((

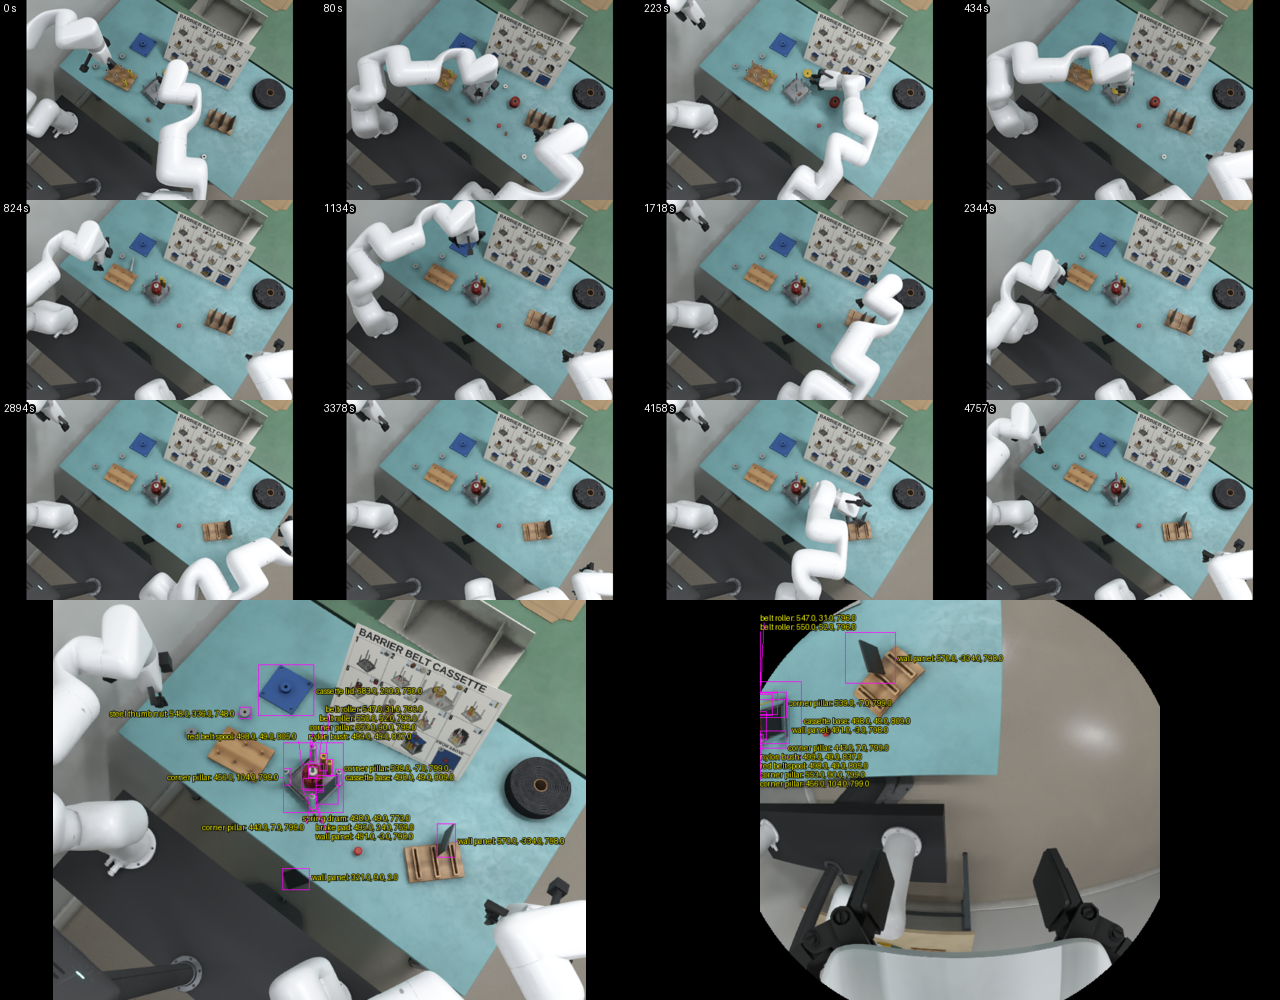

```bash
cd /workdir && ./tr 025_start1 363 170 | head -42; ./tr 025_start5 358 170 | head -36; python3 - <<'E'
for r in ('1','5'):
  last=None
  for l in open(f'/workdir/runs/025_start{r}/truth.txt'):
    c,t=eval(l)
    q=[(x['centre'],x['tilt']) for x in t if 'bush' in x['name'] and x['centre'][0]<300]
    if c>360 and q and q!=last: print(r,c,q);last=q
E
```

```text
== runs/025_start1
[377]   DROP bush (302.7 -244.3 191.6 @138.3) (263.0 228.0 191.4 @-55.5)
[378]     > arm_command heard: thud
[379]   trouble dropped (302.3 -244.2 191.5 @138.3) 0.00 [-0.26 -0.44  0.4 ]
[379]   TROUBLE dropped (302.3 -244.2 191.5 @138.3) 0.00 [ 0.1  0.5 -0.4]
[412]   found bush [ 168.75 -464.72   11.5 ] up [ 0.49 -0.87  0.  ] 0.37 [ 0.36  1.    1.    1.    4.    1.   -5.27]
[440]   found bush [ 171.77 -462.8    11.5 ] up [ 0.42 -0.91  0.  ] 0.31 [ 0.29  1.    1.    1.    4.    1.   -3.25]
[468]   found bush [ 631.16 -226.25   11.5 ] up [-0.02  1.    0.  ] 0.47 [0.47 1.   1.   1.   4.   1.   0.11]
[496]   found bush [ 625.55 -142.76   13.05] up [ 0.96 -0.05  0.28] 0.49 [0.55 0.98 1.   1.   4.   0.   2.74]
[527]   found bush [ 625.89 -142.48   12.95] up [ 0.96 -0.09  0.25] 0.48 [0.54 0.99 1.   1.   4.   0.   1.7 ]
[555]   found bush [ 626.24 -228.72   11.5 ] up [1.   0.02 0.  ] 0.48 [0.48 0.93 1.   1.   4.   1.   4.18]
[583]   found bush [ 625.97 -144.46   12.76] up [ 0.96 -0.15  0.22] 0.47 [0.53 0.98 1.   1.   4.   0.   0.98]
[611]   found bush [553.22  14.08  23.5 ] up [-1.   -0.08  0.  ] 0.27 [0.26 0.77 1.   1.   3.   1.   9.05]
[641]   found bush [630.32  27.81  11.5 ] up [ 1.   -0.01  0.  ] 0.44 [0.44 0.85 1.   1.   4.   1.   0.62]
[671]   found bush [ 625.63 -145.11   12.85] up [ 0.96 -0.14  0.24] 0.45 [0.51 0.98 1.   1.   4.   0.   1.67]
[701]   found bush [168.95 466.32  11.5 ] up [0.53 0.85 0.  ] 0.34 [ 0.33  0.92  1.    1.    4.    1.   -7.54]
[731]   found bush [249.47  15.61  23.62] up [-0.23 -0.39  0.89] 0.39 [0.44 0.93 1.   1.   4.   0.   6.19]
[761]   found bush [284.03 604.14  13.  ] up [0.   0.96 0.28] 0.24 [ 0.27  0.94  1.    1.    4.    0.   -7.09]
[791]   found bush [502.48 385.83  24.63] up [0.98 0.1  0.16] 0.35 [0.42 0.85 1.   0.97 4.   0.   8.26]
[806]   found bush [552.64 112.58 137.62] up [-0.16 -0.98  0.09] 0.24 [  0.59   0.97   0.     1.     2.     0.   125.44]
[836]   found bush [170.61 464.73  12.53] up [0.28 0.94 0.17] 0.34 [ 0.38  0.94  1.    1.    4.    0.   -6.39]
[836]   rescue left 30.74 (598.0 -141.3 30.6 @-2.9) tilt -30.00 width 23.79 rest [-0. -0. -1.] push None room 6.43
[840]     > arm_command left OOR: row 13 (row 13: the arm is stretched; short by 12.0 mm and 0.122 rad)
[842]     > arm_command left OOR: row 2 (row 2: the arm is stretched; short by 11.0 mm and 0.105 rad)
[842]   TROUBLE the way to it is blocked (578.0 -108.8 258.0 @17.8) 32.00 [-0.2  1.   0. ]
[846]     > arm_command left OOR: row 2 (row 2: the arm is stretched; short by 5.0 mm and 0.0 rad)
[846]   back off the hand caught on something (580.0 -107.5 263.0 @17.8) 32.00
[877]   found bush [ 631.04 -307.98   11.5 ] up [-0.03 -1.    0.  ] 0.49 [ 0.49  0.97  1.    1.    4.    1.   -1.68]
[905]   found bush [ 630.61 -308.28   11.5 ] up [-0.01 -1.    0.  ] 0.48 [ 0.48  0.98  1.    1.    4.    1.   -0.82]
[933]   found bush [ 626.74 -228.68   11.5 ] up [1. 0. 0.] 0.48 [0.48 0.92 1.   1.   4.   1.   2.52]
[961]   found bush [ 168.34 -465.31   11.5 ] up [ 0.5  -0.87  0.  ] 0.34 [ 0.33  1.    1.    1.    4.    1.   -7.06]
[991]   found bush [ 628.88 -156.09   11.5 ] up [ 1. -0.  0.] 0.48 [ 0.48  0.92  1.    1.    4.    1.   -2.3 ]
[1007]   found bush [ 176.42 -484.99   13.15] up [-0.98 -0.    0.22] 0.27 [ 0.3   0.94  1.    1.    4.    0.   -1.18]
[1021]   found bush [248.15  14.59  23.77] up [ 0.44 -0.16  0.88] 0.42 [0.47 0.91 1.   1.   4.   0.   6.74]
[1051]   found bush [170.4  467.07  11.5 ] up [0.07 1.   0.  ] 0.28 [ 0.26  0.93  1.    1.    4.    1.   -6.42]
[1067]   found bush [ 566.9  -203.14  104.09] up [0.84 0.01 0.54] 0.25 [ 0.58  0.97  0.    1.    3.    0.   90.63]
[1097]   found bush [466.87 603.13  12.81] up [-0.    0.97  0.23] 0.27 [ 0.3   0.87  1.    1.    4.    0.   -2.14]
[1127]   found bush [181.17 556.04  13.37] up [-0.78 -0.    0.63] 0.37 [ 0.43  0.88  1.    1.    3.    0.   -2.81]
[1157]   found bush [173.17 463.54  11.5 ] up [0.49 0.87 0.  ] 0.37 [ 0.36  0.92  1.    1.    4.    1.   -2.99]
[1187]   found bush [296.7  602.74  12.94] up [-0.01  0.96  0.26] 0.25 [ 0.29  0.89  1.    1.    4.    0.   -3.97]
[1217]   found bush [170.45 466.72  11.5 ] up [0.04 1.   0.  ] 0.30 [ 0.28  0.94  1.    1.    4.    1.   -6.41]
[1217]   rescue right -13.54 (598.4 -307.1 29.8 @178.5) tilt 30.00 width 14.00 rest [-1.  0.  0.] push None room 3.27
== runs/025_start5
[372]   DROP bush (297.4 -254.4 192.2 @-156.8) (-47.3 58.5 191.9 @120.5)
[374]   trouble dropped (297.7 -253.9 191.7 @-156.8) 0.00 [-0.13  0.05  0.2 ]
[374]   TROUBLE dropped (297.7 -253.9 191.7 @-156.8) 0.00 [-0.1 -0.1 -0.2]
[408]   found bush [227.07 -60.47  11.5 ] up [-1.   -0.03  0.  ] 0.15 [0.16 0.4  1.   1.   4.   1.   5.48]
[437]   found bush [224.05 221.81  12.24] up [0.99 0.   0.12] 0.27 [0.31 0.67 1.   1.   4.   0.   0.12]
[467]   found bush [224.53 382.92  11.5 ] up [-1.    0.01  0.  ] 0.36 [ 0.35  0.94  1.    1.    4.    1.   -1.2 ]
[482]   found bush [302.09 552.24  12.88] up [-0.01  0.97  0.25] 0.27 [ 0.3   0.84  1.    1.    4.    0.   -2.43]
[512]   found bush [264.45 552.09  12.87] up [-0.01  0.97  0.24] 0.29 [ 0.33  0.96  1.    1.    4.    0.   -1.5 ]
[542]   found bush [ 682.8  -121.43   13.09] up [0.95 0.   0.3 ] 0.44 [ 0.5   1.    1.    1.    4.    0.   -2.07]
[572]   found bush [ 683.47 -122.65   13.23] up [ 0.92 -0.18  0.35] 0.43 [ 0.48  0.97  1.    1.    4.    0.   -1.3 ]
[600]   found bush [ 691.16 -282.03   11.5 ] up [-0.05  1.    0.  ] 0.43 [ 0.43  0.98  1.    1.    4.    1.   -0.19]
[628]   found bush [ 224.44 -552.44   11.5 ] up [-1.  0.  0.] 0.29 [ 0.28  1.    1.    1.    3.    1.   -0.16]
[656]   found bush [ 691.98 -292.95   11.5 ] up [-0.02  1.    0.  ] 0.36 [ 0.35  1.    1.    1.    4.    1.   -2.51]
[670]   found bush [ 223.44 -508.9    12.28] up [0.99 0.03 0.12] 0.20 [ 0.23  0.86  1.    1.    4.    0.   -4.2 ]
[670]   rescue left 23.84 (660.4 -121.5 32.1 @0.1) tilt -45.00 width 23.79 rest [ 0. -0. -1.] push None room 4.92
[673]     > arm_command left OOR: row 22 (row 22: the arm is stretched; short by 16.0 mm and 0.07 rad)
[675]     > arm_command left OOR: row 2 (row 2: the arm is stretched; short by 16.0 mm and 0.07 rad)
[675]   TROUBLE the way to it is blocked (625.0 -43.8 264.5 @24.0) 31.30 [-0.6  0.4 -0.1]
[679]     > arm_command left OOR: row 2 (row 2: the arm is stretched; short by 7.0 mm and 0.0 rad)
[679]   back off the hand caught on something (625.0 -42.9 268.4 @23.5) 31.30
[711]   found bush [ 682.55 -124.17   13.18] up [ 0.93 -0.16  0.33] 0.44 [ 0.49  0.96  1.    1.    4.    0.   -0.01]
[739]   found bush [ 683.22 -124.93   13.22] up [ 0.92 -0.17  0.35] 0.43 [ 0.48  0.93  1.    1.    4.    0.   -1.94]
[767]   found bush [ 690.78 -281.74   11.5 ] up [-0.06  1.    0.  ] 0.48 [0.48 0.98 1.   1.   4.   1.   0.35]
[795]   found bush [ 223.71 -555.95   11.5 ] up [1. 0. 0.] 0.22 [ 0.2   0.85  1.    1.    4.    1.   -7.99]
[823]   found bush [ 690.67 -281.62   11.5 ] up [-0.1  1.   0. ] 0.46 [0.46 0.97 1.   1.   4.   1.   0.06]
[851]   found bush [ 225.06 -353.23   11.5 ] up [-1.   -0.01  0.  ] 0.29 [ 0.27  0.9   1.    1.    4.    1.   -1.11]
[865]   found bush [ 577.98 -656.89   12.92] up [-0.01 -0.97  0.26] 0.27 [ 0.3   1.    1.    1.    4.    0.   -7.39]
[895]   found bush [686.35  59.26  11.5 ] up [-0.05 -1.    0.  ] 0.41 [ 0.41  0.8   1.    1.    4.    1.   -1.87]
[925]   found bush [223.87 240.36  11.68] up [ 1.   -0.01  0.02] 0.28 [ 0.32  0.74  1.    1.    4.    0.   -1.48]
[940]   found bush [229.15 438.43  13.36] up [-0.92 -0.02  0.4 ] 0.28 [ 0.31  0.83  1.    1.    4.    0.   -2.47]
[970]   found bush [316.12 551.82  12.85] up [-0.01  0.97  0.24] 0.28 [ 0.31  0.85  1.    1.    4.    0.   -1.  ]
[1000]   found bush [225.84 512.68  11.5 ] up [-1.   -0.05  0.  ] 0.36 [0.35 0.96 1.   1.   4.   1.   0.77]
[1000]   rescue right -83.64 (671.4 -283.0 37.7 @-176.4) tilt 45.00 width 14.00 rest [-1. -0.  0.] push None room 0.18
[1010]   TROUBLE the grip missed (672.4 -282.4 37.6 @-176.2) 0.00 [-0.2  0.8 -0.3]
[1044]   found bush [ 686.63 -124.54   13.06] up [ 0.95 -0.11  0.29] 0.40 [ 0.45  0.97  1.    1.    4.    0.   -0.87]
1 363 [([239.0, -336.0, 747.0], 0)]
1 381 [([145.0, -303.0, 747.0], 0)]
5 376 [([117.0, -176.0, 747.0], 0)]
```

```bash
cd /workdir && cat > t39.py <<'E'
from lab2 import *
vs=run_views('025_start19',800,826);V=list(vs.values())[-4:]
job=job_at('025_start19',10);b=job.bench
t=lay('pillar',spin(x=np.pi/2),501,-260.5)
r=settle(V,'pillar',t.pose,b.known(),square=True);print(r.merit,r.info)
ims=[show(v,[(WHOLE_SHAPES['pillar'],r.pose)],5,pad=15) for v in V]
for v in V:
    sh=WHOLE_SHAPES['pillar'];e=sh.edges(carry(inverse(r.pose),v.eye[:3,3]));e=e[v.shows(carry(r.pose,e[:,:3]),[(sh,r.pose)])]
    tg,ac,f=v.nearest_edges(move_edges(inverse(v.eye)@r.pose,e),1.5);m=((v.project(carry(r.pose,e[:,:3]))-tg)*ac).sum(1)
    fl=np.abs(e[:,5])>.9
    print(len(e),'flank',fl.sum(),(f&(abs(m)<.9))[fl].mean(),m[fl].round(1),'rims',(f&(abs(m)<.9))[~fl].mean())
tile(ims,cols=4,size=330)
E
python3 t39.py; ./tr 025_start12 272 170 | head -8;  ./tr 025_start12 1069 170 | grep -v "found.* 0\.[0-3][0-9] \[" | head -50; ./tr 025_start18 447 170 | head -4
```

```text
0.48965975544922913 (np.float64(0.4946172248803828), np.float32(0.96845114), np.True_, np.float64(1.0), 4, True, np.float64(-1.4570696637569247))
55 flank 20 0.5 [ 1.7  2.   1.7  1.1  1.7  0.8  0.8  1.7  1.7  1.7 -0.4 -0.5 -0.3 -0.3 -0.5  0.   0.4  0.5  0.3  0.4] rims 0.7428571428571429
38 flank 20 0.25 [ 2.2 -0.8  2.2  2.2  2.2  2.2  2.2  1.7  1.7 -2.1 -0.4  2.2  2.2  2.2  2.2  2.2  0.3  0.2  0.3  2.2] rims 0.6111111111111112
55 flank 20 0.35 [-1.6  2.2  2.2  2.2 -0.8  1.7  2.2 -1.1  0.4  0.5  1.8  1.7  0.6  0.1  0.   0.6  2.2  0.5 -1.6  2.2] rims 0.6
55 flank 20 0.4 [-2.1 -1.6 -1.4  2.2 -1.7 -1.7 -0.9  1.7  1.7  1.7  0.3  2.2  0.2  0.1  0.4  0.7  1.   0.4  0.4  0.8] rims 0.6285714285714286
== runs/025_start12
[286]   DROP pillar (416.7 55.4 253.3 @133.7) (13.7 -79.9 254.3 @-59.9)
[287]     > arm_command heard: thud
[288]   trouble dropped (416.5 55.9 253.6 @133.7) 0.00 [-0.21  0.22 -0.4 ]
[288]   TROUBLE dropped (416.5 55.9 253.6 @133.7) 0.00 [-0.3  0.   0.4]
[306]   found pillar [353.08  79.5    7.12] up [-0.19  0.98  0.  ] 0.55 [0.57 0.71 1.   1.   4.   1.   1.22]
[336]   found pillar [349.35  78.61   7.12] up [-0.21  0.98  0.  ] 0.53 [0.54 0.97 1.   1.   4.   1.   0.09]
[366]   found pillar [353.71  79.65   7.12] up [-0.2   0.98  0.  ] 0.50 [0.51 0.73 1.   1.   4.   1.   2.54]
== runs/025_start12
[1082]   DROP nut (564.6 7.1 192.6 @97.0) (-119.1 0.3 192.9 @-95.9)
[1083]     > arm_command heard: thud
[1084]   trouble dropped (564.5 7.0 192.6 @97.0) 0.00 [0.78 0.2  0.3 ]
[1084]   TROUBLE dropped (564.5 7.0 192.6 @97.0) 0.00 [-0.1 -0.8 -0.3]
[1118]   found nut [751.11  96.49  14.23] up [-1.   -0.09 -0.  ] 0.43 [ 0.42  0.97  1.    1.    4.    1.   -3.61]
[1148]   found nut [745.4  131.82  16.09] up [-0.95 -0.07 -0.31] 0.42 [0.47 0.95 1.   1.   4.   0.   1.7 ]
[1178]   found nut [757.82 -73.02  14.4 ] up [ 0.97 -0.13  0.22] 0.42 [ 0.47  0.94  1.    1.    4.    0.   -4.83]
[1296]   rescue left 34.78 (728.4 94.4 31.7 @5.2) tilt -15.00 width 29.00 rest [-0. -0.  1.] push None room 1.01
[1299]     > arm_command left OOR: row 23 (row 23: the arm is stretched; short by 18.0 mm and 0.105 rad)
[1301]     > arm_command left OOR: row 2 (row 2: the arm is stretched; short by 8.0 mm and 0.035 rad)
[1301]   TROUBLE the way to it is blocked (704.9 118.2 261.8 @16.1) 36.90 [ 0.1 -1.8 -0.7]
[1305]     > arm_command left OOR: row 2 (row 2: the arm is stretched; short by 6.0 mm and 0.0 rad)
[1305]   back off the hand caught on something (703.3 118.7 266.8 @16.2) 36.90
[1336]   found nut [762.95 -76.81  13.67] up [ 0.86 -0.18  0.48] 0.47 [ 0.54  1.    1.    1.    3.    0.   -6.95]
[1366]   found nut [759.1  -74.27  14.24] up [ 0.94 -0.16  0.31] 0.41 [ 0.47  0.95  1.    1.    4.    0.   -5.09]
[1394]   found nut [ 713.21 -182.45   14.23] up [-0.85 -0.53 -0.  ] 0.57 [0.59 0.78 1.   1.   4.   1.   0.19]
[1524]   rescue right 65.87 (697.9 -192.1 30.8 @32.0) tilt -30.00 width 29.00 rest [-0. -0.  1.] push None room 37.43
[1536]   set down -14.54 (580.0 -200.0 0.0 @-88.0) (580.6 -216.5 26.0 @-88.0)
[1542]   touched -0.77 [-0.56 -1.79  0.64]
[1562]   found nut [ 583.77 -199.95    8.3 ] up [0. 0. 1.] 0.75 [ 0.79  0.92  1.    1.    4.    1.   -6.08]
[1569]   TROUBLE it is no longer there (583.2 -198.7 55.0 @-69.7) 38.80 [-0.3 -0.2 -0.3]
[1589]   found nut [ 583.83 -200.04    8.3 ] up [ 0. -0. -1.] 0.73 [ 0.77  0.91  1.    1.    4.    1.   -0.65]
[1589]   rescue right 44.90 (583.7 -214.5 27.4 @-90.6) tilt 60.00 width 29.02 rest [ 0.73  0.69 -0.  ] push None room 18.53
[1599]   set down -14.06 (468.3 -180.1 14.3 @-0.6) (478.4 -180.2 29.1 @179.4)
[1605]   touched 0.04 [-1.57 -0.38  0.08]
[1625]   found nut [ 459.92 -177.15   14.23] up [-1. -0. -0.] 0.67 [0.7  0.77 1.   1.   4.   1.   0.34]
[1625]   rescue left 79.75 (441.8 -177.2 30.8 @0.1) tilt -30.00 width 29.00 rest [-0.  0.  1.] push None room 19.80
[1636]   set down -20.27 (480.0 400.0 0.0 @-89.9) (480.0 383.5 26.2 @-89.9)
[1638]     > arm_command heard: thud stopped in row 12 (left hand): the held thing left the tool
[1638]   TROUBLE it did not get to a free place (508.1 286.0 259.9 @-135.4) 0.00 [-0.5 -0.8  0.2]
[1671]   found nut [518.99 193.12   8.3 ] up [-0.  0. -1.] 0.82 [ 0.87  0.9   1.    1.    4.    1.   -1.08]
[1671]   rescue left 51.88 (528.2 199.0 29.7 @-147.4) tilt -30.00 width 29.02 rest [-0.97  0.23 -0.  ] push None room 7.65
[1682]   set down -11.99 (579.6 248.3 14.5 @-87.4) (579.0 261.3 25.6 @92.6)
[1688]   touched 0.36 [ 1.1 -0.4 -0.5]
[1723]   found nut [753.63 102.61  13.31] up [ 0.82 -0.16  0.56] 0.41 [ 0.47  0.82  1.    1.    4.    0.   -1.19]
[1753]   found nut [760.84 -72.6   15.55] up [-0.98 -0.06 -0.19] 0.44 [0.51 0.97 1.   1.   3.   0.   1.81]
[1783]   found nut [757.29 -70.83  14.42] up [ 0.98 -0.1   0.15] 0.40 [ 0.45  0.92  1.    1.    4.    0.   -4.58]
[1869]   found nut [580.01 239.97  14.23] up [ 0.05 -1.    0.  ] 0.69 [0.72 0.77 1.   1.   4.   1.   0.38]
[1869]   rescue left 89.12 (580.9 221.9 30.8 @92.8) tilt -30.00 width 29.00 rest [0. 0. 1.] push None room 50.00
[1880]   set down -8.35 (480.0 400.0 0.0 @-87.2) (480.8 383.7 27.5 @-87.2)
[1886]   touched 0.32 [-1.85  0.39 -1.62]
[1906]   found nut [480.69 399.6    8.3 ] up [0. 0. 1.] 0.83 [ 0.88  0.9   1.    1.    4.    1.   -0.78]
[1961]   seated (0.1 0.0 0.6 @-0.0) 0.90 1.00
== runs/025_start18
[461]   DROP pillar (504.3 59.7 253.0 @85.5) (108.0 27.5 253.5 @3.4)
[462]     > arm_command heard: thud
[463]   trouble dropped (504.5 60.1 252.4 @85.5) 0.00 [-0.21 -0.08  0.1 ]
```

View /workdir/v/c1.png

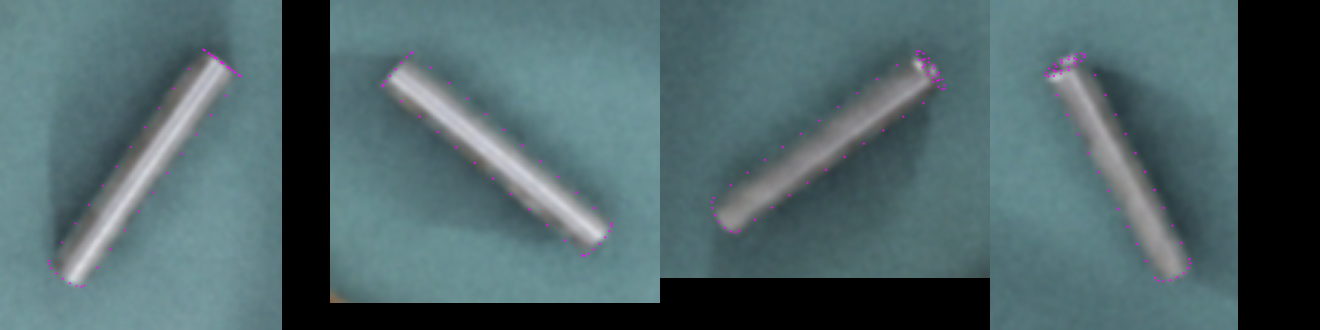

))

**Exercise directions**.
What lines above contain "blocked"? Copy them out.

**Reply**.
[842]   TROUBLE the way to it is blocked (578.0 -108.8 258.0 @17.8) 32.00 [-0.2  1.   0. ]
[675]   TROUBLE the way to it is blocked (625.0 -43.8 264.5 @24.0) 31.30 [-0.6  0.4 -0.1]
[1301]   TROUBLE the way to it is blocked (704.9 118.2 261.8 @16.1) 36.90 [ 0.1 -1.8 -0.7]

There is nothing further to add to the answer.